Ocorre que, como o caso trata-se de jurisprudência, a grande maioria dos sindicatos ainda enviam a cobrança da Contribuição Sindical Patronal a todas as empresas filiada à respectiva categoria, independentemente de haver ou não empregados. Alguns Sindicatos, como o SINDUSCON/MG, enviam a cobrança mas realizam a baixa quando enviada a RAIS Negativa (procedimento já adotado no exercício anterior).

 

 

Vale lembrar que o caso exposto que chegou ao Supremo Tribunal Federal trata-se de uma ação movida pela empresa “Total Administradora de Bens Ltda” na 1ª Vara do Trabalho de Jaraguá do Sul (SC), que reconheceu a inexigibilidade da cobrança.
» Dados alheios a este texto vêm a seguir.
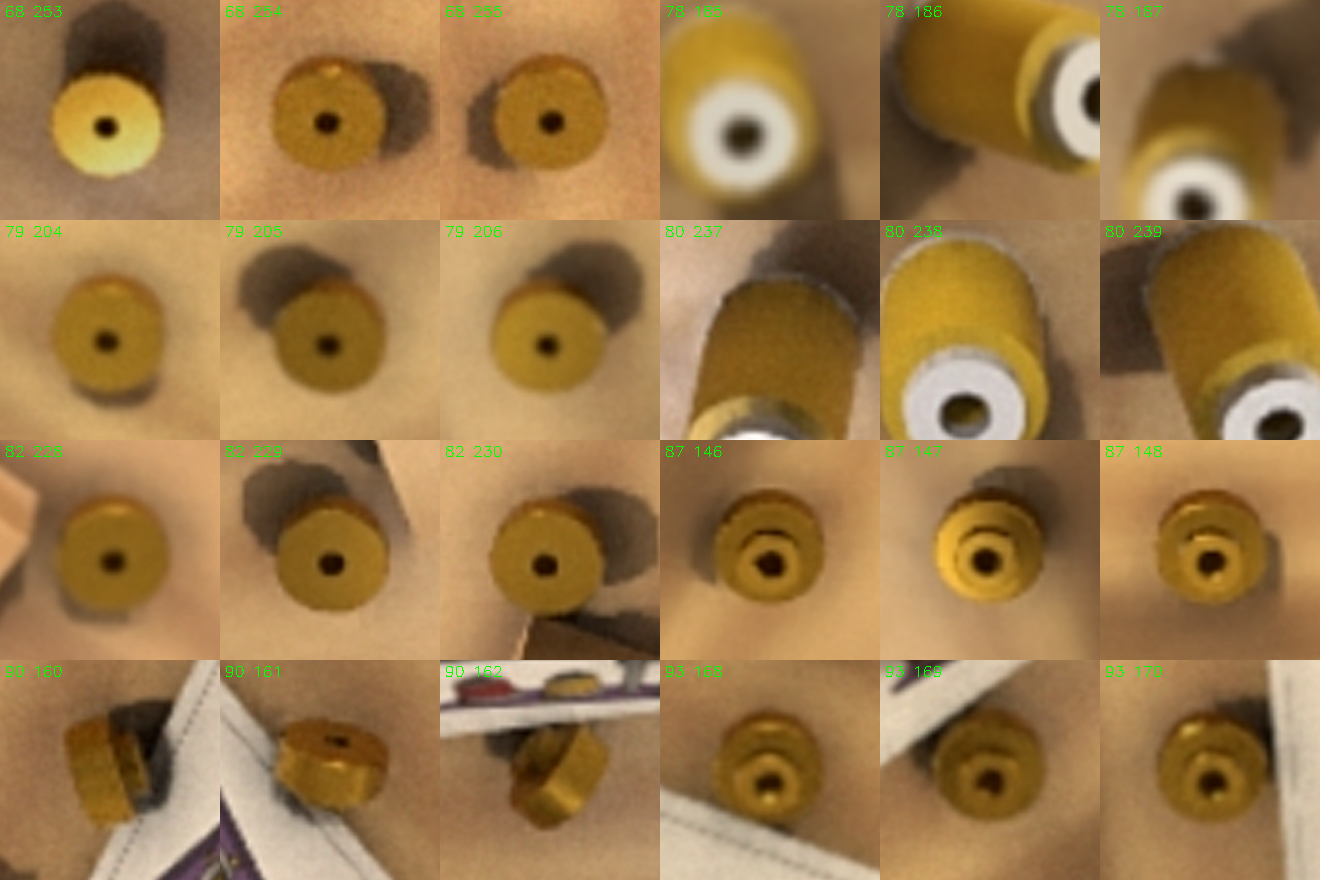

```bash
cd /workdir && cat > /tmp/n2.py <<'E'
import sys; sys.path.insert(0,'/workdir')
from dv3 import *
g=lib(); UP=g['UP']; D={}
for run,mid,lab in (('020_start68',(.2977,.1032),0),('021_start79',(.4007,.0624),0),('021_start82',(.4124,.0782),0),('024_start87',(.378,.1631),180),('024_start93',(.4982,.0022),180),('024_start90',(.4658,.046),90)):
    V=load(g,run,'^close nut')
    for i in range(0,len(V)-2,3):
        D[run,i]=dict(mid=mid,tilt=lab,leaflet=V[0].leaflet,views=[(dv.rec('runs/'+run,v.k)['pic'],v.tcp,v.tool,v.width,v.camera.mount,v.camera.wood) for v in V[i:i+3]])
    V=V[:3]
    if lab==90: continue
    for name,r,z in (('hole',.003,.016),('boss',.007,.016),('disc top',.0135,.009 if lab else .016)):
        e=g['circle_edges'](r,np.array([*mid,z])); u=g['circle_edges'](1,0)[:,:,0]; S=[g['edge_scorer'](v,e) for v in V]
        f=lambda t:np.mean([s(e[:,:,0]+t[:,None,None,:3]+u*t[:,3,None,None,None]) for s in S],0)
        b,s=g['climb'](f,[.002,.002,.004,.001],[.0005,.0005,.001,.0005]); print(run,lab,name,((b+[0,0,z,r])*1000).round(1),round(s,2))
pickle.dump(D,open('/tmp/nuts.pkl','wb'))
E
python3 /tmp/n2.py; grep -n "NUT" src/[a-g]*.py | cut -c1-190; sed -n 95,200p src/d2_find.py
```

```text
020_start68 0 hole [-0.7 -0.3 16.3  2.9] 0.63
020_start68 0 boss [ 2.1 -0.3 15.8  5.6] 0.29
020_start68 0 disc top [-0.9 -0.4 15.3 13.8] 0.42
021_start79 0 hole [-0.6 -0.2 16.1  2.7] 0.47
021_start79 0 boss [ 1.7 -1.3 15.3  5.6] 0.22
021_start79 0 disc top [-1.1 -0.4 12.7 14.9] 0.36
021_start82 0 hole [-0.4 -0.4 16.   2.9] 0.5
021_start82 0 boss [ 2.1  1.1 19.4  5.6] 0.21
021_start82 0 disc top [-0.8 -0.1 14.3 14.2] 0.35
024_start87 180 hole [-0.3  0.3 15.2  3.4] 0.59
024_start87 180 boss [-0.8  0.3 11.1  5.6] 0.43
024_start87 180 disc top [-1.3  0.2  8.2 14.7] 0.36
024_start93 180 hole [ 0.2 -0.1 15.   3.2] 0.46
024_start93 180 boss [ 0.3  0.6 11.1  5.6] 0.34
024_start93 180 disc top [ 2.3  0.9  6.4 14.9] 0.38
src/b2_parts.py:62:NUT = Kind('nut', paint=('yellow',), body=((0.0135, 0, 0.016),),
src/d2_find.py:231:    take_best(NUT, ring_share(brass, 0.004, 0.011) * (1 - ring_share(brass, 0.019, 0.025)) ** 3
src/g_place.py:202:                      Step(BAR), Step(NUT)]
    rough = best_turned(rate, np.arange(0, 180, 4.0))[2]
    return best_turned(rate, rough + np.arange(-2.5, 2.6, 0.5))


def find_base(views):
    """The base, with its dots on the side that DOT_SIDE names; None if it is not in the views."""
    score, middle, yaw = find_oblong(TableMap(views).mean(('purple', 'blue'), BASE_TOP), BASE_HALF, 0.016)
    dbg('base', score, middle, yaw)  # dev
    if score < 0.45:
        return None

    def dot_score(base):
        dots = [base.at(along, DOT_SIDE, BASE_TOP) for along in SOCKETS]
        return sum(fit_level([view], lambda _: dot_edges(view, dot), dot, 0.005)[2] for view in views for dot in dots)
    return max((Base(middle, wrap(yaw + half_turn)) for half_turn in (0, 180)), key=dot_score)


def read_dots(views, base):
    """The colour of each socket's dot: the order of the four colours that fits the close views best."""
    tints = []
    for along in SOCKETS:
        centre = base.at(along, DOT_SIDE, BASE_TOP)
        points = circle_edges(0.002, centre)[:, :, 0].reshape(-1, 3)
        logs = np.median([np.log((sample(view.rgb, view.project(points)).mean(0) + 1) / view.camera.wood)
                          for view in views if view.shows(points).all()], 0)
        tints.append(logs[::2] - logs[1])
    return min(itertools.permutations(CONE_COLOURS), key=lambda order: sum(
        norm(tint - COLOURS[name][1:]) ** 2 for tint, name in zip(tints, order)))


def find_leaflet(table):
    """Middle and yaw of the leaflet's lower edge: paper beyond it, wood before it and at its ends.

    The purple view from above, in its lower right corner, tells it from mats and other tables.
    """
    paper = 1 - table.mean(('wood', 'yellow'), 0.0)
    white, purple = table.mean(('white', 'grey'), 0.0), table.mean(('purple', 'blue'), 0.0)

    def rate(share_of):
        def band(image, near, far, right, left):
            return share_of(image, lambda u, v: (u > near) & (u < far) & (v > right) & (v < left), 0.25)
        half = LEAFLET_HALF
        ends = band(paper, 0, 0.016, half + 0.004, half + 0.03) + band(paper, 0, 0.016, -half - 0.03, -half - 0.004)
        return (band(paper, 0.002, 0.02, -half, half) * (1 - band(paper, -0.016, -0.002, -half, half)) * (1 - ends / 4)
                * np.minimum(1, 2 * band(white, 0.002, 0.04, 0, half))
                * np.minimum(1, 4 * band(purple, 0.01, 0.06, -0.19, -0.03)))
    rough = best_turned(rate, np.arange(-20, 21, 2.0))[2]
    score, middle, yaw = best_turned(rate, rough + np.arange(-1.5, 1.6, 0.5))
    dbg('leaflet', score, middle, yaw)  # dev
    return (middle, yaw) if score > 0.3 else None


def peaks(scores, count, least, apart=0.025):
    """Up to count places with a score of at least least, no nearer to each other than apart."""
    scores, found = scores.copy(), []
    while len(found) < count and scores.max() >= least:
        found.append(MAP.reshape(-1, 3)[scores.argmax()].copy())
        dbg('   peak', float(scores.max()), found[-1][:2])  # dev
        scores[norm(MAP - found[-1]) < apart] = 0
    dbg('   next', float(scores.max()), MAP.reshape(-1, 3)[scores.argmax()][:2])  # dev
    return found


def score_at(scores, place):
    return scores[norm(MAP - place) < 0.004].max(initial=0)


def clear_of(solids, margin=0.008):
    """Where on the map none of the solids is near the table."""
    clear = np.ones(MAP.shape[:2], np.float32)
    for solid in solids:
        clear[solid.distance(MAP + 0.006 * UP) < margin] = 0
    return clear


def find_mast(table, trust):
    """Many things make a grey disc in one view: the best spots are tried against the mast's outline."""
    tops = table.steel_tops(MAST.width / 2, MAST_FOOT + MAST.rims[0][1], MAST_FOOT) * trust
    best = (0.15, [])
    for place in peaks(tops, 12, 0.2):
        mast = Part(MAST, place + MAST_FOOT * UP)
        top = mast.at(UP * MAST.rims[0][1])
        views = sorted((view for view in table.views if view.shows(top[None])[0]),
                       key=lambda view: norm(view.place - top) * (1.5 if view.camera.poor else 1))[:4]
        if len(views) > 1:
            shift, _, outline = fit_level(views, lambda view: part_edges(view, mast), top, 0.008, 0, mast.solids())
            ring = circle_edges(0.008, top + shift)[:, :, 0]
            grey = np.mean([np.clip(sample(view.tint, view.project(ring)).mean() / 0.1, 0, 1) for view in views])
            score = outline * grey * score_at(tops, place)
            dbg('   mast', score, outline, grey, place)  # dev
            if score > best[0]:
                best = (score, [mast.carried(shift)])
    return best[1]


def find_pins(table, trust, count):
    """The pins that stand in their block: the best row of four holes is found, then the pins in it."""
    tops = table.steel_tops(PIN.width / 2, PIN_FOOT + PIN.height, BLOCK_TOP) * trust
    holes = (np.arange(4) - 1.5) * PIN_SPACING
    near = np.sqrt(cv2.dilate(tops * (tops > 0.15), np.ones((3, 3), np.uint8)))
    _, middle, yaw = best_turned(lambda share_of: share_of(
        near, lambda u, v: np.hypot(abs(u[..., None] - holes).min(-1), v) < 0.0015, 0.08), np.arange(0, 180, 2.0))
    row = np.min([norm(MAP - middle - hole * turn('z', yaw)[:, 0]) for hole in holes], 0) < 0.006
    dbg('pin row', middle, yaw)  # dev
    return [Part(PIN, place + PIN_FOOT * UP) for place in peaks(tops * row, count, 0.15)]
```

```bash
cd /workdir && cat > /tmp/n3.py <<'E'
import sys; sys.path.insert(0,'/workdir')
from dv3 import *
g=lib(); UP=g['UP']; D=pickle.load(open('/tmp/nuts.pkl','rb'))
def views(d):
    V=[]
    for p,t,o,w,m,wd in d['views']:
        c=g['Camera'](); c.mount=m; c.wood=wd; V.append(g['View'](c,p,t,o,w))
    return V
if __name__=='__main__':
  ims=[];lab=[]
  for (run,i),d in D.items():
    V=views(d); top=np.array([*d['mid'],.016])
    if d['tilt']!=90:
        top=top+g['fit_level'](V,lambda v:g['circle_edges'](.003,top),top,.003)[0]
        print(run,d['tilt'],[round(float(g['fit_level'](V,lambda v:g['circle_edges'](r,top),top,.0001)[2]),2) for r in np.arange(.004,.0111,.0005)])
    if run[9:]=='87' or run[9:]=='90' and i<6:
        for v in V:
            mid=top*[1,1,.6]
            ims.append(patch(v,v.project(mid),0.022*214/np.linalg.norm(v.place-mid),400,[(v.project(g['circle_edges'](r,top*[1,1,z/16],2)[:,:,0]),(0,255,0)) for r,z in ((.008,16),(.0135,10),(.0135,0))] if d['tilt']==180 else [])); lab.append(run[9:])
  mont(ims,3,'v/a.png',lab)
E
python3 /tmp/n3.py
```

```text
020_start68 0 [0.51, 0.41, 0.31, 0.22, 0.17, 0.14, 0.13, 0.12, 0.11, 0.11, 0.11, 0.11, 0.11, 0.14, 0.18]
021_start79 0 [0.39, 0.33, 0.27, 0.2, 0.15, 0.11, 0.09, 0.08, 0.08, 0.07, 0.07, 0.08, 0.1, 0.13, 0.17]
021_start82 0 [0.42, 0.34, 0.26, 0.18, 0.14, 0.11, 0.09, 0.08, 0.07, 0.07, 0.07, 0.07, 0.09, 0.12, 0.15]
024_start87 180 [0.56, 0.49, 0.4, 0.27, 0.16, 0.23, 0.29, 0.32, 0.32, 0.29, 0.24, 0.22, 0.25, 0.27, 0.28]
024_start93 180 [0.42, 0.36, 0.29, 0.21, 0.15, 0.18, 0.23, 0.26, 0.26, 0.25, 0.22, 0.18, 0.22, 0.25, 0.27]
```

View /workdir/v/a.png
Tanto o CNC quanto o Sindicato recorreram mas o TRT da 12º Região (SC) negou provimento, afirmando que empresas sem empregados não se enquadram na definição legal de empregadoras (art. 2º e 3º da CLT). As entidades recorreram ao TST que por sua vez também ratificou os entendimentos anteriores . Assim a CNC ajuizou a ação no STF o qual se manifestou pela AGU, conforme descrito acima, e o resultado final da ação ainda está aguardando julgamento.

Ou seja, atualmente a jurisprudência entende não ser devida a Contribuição Sindical Patronal das empresas sem empregados, visto que o Inciso III do Art. 580 da CLT, assim dispõe:

“Art. 580. A contribuição sindical será recolhida, de uma só vez, anualmente, e consistirá:

III - para os empregadores, numa importância proporcional ao capital social da firma ou empresa, registrado nas respectivas Juntas Comerciais ou órgãos equivalentes, mediante a aplicação de alíquotas, conforme a seguinte tabela progressiva: (...)”

O Art. 2º da CLT, por sua vez, define empregador como:

“Art. 2º - Considera-se empregador a empresa, individual ou coletiva, que, assumindo os riscos da atividade econômica, admite, assalaria e dirige a prestação pessoal de serviço.”

Além do dispositivo citado, também é utilizado pela defesa a Portaria 269/2015 do MTPS (que regulamenta o envio da RAIS), que na alínea B, do Item B8, Item 5 Instituições Territoriais, Item 2 da Parte II do Anexo, assim dispõe:

“b) embora seja de recolhimento obrigatório, a contribuição sindical não é devida em alguns casos, a saber: entidades sem fins lucrativos, micros e pequenas empresas optantes pelo SIMPLES, empresas que não possuem empregados e órgãos públicos;”

Este entendimento é corroborado nas demais Portarias Anuais da RAIS e no Manual de envio da RAIS.

No entanto as empresas que se enquadrarem na situação exposta e não recolherem a Contribuição Sindical Patronal ainda correm o risco da abertura de cobrança administrativa pelo Sindicato e até mesmo a cobrança no âmbito judicial, devendo se defender nestas eventuais situações.